В небе, среди надутых туч, которые казалось вот-вот готовы лопнуть, сверкнула молния, и громом отозвалась где-то вдалеке.
– Давайте вместе пойдем, – сказал Красс, – Я тоже что-нибудь возьму.
– А магазин уже открыт?
– Для нас – да. Учитель договорился. Сухарей купим, тетя Мальва вроде продает дёшево.
– Ладно, пошли.
Они выбежали из-под могучих ветвей старой плачущей ивы, и под дождем, вполголоса выдавая всякие проклятия, устремились в магазин, что был за углом. Зайдя внутрь, Красс поприветствовал продавщицу:
– Знаю вас, тетя Мальва!
– Знаю тебя! – отозвалась женским басом грузная продавщица с короткой стрижкой и загнутым вниз носом, похожим на клюв хищной птицы.
Шлепая по кафельной белой плитке, и оставляя на полу грязные разводы, они разбрелись в разные стороны, и каждый присматривал что-то себе, и проверяли наличие монет в своих карманах.
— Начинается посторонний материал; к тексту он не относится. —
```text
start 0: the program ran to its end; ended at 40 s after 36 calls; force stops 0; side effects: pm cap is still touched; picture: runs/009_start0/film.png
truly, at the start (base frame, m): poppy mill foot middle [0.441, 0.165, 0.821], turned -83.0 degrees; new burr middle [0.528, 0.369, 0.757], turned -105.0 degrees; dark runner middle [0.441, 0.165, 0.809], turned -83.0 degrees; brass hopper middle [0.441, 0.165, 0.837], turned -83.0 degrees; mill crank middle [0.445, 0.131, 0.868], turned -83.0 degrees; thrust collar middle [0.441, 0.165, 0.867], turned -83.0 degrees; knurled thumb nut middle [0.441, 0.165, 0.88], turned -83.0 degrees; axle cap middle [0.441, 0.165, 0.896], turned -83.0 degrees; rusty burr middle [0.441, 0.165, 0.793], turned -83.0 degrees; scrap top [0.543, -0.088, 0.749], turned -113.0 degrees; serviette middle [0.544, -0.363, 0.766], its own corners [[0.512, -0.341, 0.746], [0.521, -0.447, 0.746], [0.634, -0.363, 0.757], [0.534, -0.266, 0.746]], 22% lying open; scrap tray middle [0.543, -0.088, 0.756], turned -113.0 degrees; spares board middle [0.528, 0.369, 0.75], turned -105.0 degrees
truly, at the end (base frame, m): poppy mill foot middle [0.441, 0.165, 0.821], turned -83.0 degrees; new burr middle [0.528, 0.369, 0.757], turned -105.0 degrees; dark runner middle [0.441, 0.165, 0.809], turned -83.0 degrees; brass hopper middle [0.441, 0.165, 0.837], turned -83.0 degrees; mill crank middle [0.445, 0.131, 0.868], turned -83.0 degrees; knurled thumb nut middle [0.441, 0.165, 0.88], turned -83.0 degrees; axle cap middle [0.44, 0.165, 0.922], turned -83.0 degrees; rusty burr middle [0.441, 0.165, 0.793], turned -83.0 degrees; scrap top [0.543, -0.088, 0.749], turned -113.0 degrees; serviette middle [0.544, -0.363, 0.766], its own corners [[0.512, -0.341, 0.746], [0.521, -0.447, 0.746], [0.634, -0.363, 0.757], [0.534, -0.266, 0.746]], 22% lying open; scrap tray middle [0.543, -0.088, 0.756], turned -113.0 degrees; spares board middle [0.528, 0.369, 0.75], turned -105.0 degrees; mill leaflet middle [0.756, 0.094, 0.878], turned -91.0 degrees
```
У ребят всегда было праздником, когда вместо монет лежала купюра, значением не меньше ста труний. Пятьсот труний – можно было гулять пару дней в трущобах, распивая различную газировку, поедая картофельные лепешки, посыпанные различными вкусовыми добавками, вроде «сметаны и лука» или «стейка на гриле»… Ах, какая же хорошая газировка, – думал Заверган, – Мы можем определить качество вкуса по пятнышкам на дне банок, определенные цвета говорят о насыщенности вкуса. Зеленые, например, были чем-то средним. Красные были почти безвкусные, а синие были самыми вкусными.
Выбрав наконец, что они будут кушать, они прошли на кассу, и назвали всё содержимое, сверив количество труний между собой.
– Чё вам, ребятки? – спросила продавщица, широко открывая большой рот, где не было одного переднего зуба.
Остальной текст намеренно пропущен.